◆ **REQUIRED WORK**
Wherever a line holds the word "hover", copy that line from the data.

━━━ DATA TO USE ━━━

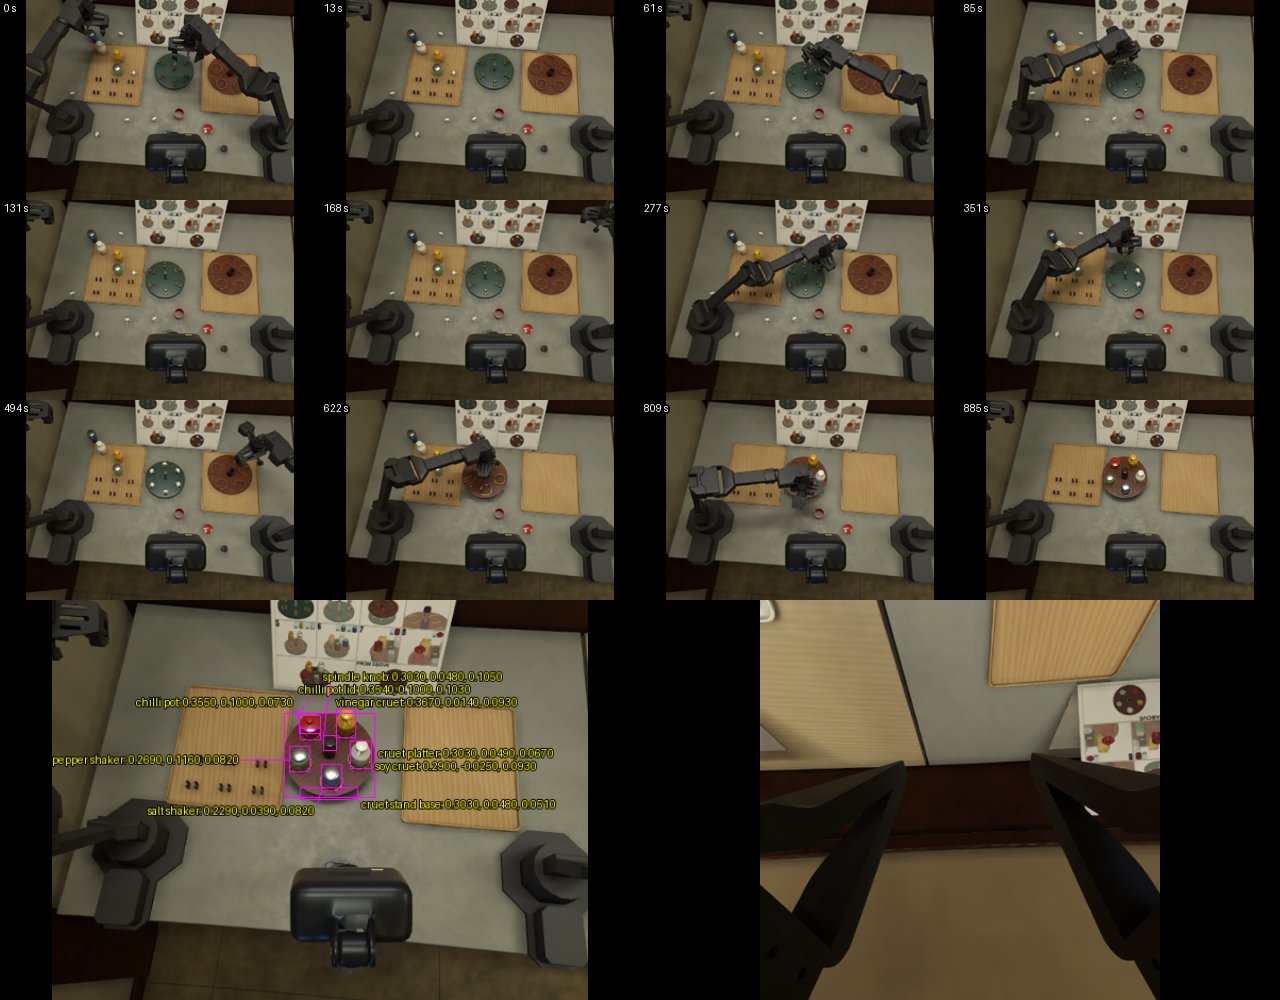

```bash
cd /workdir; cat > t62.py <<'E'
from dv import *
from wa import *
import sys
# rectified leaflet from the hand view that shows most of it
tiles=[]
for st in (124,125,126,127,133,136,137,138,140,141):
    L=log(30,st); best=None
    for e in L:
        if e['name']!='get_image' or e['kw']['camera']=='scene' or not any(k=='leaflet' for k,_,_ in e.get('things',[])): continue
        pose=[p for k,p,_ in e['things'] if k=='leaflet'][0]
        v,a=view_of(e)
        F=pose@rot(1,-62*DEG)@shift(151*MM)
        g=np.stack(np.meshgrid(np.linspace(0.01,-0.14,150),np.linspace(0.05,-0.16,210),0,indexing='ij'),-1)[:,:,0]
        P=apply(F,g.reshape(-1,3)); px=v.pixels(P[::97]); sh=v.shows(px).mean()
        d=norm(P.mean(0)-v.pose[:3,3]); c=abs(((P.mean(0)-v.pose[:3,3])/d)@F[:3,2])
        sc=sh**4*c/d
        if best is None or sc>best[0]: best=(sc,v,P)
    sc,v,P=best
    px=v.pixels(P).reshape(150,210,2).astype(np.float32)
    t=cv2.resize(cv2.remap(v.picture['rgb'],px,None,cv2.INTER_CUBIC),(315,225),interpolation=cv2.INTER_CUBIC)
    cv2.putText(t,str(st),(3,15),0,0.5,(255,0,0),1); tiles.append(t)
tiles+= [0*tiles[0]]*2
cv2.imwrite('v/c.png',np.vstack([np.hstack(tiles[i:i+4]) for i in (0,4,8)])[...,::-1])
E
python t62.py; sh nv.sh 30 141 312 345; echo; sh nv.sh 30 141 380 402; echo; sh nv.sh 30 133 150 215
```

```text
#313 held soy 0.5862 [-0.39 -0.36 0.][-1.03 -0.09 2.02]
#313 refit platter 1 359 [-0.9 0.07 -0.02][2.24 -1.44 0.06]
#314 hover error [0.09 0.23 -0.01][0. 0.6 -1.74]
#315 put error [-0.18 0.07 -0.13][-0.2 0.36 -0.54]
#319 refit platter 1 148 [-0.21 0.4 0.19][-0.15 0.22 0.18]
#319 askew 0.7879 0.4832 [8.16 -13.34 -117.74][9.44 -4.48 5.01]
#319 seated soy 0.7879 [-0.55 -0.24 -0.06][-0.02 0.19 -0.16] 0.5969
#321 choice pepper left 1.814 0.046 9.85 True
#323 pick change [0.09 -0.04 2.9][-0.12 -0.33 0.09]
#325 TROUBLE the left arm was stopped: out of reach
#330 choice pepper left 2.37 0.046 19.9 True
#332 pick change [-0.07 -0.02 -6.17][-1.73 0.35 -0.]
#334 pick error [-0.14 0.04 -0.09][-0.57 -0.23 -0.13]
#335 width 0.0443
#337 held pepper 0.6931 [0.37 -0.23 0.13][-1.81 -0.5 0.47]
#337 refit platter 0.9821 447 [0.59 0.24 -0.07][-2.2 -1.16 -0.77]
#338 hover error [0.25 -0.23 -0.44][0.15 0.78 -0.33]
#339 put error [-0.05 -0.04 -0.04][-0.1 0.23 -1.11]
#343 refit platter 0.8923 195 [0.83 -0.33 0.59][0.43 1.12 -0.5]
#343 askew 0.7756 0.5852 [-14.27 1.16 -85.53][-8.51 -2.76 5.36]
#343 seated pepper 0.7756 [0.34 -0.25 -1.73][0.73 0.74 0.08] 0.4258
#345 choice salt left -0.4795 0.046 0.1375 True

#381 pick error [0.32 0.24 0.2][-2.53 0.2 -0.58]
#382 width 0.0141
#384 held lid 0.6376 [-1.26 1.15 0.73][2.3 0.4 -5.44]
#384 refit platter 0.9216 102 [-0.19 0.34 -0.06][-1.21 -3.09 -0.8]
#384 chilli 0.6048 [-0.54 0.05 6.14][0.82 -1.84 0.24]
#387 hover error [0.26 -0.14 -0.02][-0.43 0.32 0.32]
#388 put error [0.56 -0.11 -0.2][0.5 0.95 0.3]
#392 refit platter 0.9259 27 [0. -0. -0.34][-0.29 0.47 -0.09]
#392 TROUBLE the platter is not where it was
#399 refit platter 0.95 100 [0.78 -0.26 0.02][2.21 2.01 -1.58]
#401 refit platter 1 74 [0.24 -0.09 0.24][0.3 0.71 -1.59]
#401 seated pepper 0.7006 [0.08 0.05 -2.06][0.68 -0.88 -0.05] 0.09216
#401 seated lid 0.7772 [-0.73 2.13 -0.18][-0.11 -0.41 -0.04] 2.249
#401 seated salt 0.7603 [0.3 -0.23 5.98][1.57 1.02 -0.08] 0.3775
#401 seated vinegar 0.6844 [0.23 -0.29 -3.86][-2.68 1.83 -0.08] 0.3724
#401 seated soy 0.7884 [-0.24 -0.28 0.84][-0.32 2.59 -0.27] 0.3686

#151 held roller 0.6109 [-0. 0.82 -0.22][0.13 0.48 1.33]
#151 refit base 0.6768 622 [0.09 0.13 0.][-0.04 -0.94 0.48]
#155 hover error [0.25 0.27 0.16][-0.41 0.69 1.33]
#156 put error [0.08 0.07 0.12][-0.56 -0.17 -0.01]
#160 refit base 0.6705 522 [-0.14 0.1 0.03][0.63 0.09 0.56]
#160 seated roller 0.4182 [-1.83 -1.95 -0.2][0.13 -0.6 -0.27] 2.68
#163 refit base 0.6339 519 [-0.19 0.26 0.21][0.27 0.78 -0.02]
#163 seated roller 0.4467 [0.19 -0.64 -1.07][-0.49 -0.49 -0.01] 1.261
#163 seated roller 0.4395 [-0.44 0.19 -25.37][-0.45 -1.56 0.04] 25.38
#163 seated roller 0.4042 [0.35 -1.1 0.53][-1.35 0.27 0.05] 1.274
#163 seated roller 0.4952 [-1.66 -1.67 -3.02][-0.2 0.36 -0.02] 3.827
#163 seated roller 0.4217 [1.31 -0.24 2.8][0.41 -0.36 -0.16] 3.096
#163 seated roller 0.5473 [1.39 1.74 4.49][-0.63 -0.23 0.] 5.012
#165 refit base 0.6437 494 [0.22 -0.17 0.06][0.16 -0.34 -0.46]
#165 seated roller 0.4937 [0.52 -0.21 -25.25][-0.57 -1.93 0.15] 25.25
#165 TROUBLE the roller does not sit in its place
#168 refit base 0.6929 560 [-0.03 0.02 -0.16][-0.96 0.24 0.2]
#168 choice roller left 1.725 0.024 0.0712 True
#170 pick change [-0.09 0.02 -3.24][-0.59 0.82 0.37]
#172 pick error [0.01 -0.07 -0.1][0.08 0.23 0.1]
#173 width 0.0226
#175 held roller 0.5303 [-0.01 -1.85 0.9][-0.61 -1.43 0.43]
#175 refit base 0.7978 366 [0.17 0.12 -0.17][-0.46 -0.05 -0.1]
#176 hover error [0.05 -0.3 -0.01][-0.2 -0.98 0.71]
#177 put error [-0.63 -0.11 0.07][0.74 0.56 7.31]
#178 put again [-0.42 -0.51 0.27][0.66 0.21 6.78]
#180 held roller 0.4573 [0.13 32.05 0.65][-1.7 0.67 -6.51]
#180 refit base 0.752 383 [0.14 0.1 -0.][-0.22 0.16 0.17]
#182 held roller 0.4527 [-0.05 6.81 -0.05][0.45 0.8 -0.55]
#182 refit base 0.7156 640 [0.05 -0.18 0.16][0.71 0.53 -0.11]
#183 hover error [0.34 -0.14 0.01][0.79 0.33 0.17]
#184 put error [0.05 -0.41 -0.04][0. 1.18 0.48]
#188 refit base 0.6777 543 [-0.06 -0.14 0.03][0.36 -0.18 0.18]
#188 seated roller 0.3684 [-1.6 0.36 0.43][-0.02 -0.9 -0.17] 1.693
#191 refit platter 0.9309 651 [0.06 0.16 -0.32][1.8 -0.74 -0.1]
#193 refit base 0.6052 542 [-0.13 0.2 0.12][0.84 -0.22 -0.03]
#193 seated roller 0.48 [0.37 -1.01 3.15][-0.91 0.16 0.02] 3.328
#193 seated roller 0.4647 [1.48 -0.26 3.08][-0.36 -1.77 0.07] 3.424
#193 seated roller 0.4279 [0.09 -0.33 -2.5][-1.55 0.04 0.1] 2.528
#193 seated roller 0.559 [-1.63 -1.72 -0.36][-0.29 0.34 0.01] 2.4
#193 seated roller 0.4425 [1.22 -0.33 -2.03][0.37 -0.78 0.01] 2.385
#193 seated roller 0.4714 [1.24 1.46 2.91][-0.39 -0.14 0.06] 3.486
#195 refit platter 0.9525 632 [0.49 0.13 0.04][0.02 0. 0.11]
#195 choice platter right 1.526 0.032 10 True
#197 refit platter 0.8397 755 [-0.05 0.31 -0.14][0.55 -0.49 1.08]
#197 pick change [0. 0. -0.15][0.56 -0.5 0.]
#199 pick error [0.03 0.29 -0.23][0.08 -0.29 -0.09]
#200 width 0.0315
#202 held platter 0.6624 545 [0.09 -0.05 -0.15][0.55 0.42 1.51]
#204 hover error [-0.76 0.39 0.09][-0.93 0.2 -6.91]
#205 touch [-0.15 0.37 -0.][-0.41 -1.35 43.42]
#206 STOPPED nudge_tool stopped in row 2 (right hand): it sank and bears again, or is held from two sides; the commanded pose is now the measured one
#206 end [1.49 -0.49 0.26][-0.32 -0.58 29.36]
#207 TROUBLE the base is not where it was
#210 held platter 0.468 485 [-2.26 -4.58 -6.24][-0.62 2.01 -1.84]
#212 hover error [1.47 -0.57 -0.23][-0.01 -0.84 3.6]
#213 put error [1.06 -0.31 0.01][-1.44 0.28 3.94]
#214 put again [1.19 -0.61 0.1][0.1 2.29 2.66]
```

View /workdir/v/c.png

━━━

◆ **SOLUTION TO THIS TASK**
#314 hover error [0.09 0.23 -0.01][0. 0.6 -1.74]
#338 hover error [0.25 -0.23 -0.44][0.15 0.78 -0.33]
#387 hover error [0.26 -0.14 -0.02][-0.43 0.32 0.32]
#155 hover error [0.25 0.27 0.16][-0.41 0.69 1.33]
#176 hover error [0.05 -0.3 -0.01][-0.2 -0.98 0.71]
#183 hover error [0.34 -0.14 0.01][0.79 0.33 0.17]
#204 hover error [-0.76 0.39 0.09][-0.93 0.2 -6.91]
#212 hover error [1.47 -0.57 -0.23][-0.01 -0.84 3.6]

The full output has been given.